— А если я прошу тебя, Раймонд? Разве ты и моей просьбы не исполнишь? Я сама вызвала тебя из Фельзенека, да, но тогда я не подозревала, что ожидало тебя здесь. Я звала тебя к жизни, к людям, надеясь на примирение, и думала, что борьба будет по крайней мере открытой и честной. Теперь я умоляю тебя удалиться, чтобы избежать покушений на твою жизнь, угрожающих тебе на каждом шагу. Зачем ты хочешь пожертвовать собой ради безумной ненависти этих людей? Ты видишь, на что они способны. Они не успокоятся до тех пор, пока ты действительно не падешь их жертвой.
Это была страстная, тревожная мольба, но она, казалось, нисколько не тронула Раймонда.
— Так что же, если я погибну в борьбе? — спросил он. — Кому от этого будет горе? Вильмут и его верные прихожане увидят в этом лишь исполнение заслуженного приговора.
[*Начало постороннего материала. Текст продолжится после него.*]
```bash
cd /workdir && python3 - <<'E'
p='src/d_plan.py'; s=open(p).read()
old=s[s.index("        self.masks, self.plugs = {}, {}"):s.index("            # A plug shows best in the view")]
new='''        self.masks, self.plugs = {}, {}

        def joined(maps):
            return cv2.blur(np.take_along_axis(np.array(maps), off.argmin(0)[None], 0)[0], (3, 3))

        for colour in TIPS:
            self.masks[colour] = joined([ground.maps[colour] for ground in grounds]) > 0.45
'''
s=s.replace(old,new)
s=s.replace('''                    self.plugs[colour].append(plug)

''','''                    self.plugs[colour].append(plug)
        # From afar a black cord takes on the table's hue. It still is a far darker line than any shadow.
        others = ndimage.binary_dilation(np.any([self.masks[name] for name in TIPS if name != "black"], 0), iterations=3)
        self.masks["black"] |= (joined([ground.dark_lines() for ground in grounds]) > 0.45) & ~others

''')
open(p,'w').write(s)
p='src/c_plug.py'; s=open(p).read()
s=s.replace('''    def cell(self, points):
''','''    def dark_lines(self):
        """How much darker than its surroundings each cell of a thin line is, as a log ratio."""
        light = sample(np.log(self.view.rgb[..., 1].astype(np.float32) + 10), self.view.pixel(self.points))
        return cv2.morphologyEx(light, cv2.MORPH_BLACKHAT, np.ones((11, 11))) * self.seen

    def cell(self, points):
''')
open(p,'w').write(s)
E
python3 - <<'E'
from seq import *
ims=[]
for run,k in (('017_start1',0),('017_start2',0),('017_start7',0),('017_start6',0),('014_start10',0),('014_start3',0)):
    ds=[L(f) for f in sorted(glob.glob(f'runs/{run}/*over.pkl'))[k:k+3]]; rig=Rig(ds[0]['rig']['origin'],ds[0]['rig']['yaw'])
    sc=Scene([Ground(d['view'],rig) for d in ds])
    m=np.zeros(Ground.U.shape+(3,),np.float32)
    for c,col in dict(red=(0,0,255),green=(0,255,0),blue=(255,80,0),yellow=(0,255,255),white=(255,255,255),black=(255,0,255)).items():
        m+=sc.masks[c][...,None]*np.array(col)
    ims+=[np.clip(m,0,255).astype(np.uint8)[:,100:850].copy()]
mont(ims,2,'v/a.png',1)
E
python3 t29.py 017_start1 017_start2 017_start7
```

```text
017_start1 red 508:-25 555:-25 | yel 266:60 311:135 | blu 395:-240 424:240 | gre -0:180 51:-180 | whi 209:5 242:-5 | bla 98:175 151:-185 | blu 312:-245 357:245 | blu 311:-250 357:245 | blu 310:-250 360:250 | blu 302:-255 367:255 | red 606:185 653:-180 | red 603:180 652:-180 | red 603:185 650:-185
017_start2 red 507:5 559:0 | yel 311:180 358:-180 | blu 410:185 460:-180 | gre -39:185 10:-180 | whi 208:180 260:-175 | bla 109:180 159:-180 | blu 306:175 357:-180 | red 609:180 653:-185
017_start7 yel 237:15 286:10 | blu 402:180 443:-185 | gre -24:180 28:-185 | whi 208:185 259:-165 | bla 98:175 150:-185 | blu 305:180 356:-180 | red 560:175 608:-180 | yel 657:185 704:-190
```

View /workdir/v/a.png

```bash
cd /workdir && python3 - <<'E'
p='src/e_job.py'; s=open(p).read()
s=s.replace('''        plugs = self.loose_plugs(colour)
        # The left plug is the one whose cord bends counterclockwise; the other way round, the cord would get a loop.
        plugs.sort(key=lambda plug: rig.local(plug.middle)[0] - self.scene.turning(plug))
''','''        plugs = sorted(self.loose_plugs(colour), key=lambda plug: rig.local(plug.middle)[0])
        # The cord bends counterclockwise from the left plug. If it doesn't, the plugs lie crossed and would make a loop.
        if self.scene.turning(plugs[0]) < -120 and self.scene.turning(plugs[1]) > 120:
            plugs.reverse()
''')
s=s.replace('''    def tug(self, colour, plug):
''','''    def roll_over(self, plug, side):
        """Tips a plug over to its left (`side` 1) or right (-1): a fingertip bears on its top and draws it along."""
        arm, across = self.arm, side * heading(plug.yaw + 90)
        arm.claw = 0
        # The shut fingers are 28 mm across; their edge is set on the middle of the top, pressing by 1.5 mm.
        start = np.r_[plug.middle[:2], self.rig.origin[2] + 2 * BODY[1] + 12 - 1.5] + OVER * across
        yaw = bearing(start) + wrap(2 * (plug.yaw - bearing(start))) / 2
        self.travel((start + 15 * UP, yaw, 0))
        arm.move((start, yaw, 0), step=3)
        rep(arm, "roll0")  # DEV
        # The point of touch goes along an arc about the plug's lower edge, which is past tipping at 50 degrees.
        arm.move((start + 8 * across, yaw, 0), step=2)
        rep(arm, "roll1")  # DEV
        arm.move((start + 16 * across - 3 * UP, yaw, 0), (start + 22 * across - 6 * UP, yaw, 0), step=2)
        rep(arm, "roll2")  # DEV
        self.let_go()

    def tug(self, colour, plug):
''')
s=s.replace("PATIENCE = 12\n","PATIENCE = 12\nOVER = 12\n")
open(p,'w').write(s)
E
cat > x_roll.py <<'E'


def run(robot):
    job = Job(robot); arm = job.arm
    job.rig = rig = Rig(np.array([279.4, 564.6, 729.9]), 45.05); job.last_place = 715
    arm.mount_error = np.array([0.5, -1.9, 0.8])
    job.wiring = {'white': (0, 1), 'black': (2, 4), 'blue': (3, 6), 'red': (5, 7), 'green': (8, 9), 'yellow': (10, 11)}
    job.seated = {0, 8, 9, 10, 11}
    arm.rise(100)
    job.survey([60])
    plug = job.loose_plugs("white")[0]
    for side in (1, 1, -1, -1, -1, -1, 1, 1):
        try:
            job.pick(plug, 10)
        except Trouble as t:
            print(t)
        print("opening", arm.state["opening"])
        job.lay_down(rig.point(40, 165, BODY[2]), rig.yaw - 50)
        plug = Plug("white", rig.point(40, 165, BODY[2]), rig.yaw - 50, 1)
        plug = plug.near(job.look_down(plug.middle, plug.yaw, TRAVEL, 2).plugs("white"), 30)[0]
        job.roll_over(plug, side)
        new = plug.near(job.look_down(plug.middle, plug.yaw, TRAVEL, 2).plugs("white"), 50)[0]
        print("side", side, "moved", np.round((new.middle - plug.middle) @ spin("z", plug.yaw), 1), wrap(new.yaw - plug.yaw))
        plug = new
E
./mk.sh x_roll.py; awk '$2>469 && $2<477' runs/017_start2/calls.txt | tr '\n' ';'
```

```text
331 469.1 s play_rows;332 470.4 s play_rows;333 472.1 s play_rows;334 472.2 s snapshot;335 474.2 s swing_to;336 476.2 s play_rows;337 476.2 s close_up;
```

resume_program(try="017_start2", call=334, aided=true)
Пауль после моей смерти станет владельцем Верденфельса. Я знаю, что он искренне ко мне привязан, но богатое наследство скоро утешит его в утрате, а ты... может быть, вздохнешь свободно, когда вместе с моей смертью изгладится воспоминание о прошлом, иногда мучительно врывающемся в твою жизнь.
— Раймонд!..
В этом возгласе слышались и гнев, и упрек. Раймонд на, миг остановился, и его суровый до сих пор голос зазвучал мягче, когда он снова заговорил:
— Или ты поплакала бы обо мне? Неужели у тебя есть еще слезы для меня?
Молодая женщина подняла на него взор, полный горячих слез, и эти слезы ответили ему прежде, чем ее уста произнесли:
— Тебя ничто не привязывает к жизни? Так подумай обо мне и о моем страхе за тебя! Береги себя... ради меня...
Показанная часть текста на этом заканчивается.